Facteurs d’entrée et de maintien dans le chemsex

La pratique du chemsex résulte d’un ensemble de facteurs individuels, relationnels et sociaux. Les comprendre est essentiel pour adapter la prévention et l’accompagnement.

Motivations intrinsèques

Les motivations internes incluent la recherche d’une performance sexuelle accrue, de sensations plus intenses ou prolongées, et la désinhibition permise par les substances (méthamphétamine, GHB, cathinones). Beaucoup de chemsexeurs évoquent aussi le besoin de surmonter des blocages, d’explorer des pratiques taboues ou de renforcer la connexion émotionnelle avec leurs partenaires.
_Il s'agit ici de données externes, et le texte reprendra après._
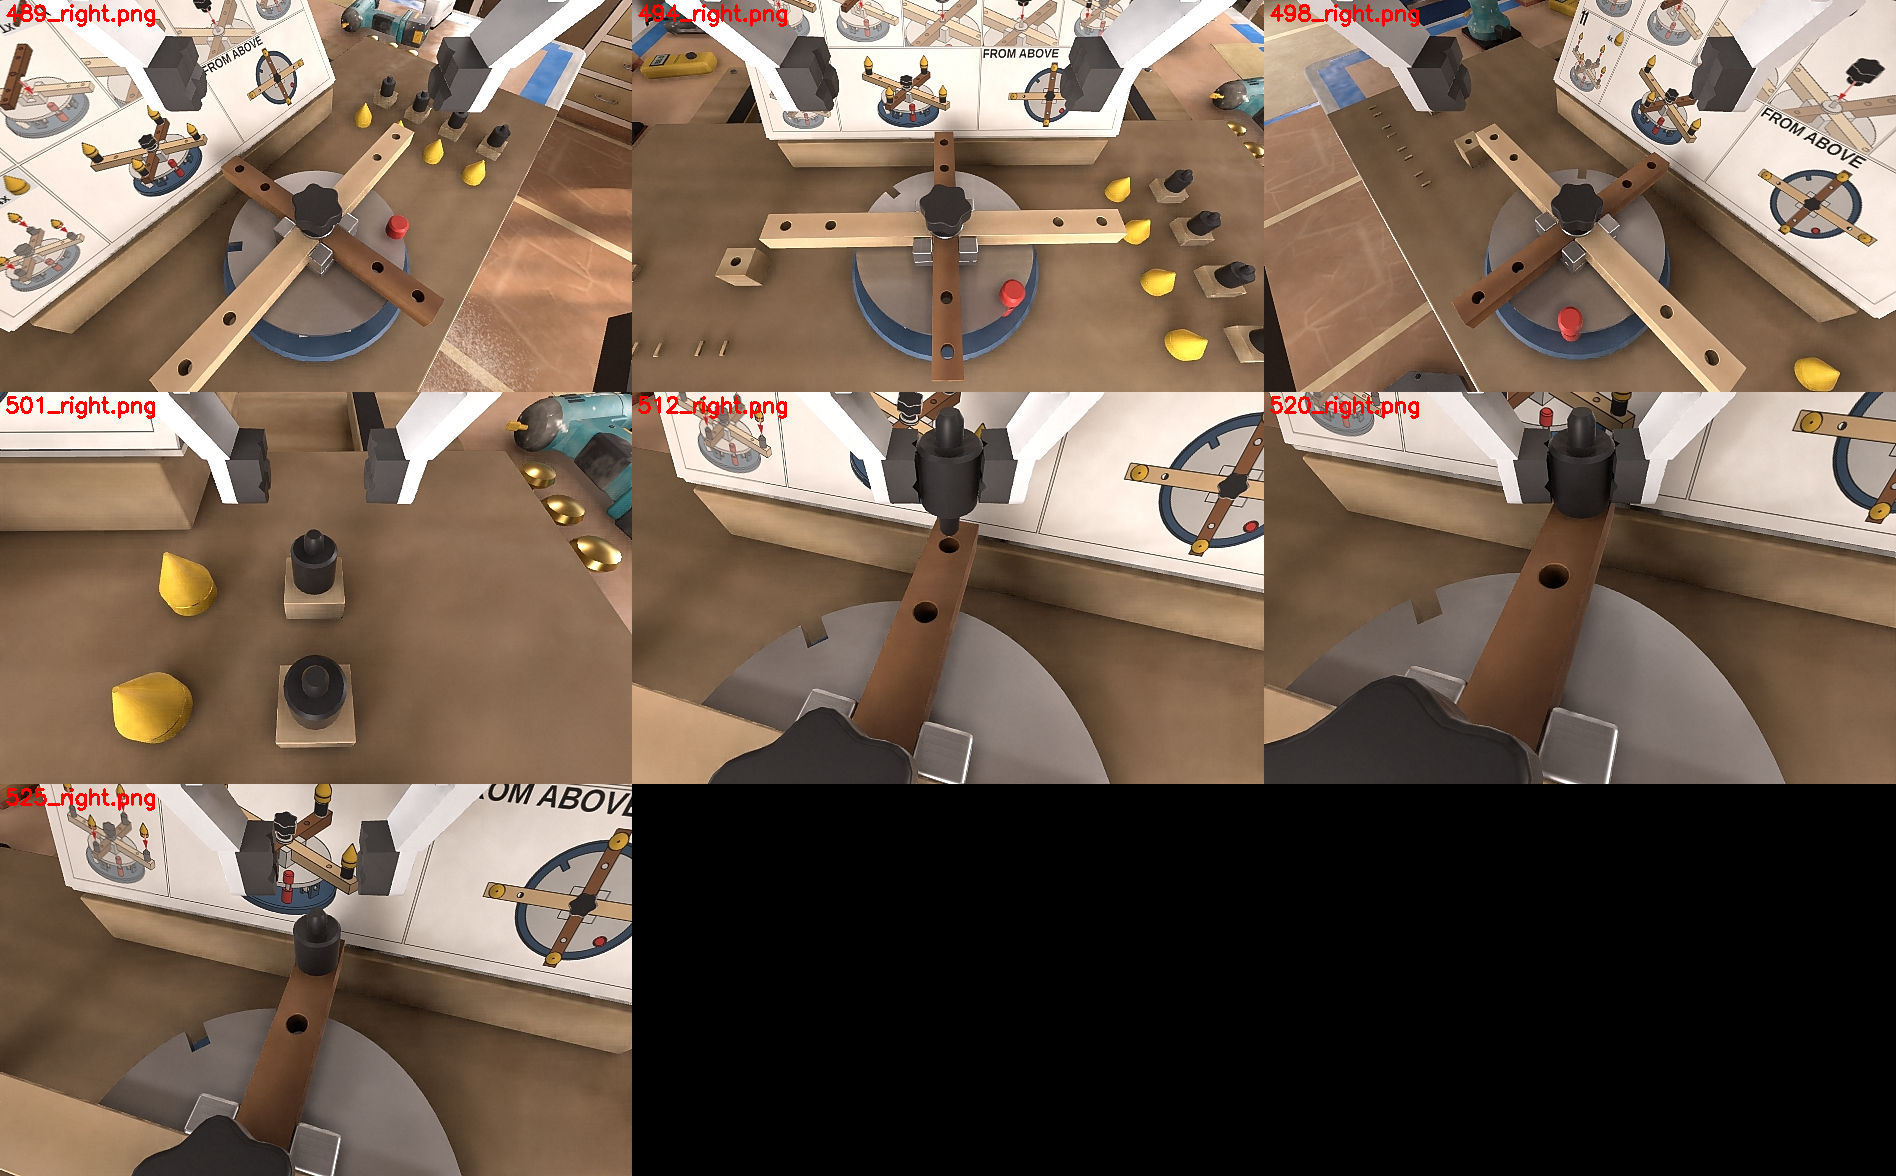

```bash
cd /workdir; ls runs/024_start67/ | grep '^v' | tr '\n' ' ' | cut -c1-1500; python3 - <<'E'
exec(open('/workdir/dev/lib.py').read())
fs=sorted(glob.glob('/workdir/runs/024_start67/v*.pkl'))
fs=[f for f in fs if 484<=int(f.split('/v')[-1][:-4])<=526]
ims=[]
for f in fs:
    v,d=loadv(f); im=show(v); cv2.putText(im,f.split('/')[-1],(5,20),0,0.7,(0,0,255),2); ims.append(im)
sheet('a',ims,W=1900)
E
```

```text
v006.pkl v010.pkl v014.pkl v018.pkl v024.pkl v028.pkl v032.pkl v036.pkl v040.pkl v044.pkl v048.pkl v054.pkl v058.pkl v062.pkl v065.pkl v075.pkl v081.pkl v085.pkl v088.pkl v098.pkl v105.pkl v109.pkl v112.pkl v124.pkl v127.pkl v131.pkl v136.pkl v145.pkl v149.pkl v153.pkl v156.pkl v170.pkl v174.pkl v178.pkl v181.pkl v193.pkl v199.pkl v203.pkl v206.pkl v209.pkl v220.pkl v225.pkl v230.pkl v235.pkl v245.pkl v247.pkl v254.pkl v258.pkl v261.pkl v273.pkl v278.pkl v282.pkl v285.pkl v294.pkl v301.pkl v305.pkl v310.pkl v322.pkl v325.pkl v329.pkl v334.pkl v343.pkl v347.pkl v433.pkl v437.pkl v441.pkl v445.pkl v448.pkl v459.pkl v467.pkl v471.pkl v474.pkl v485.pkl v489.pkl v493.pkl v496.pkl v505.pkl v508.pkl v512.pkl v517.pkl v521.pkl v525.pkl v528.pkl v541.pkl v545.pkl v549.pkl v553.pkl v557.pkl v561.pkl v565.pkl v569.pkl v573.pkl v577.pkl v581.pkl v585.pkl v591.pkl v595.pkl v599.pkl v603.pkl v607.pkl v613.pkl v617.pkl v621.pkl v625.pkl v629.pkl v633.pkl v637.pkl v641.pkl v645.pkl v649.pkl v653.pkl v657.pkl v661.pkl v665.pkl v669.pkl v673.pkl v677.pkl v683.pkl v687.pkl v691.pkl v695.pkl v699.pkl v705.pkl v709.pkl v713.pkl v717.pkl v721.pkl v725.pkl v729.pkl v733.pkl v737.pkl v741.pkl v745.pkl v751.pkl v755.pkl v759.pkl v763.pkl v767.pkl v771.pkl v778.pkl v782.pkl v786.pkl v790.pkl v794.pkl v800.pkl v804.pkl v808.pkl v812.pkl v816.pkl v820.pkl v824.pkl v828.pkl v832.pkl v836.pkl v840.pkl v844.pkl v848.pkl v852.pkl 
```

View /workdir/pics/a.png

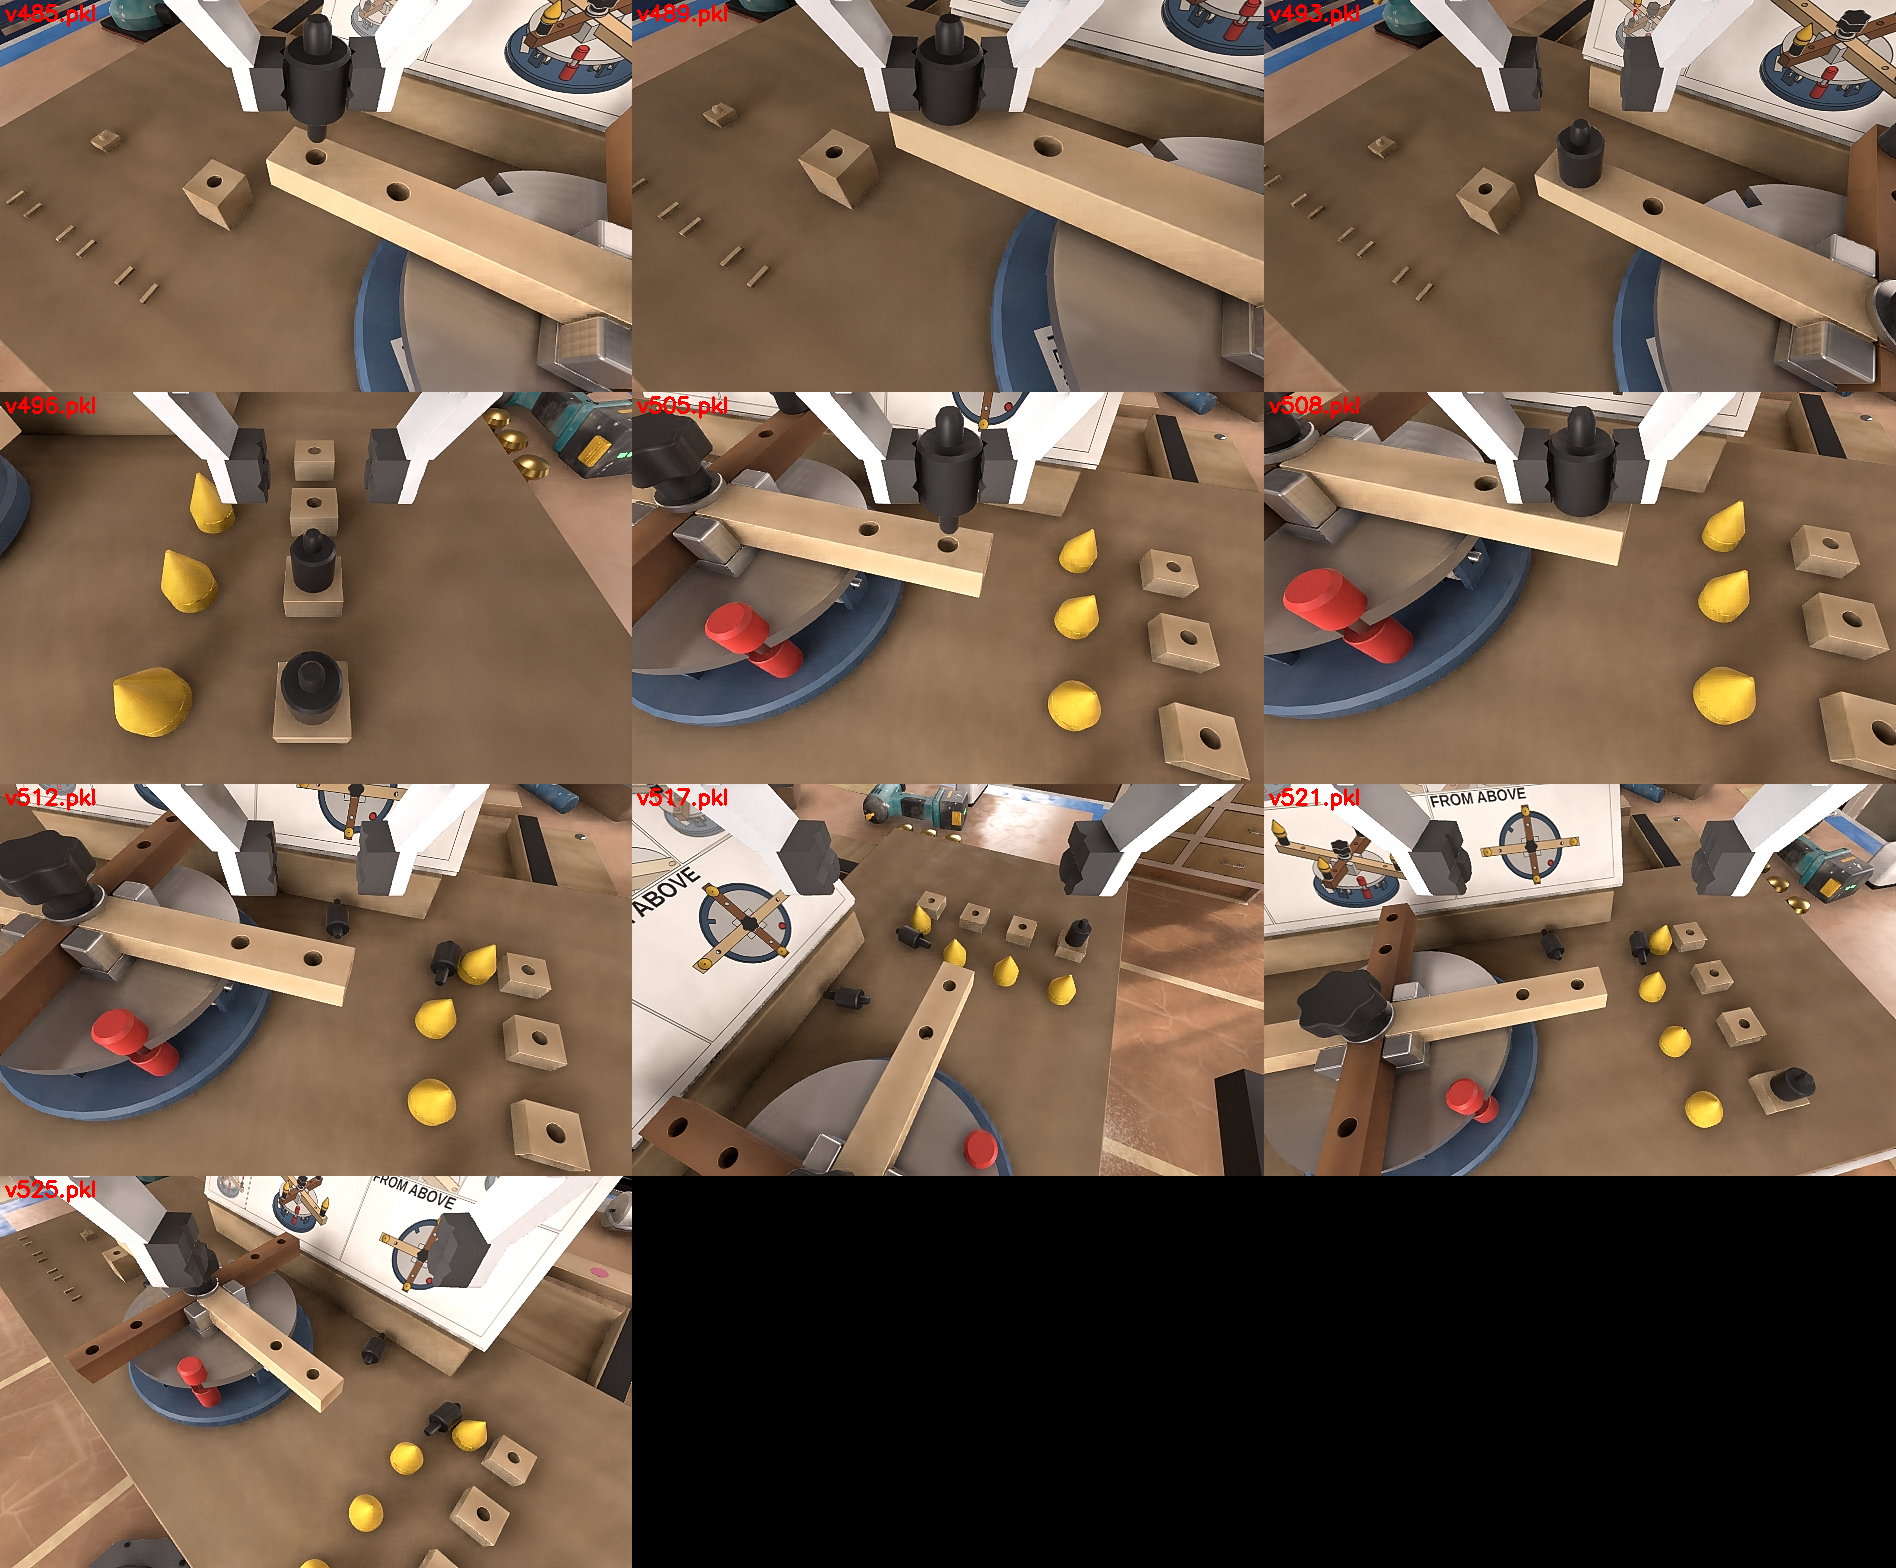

Le chemsex peut également servir à gérer la solitude, l’anxiété ou des discriminations, et parfois répondre à une dépendance qui s’installe progressivement.

Motivations extrinsèques

Parmi les facteurs externes, on retrouve la pression des normes notamment liée à la performance, l’influence des partenaires et la recherche d’intégration à un groupe. Les applications de rencontre et les réseaux sociaux facilitent l’accès aux substances et la normalisation du chemsex, surtout chez les jeunes adultes. D’autres éléments favorisent l’entrée ou le maintien dans le chemsex comme une faible estime de soi ou l’impact du stress minoritaire.

Cette grande diversité de facteurs souligne l’importance d’une approche individualisée dans la prévention et l’accompagnement.

La notion de “stress minoritaire” désigne un stress permanent supplémentaire que vivent les personnes des groupes marginalisés (comme les LGBTQIA+ ou les minorités raciales) à cause des discriminations qu’elles subissent au quotidien.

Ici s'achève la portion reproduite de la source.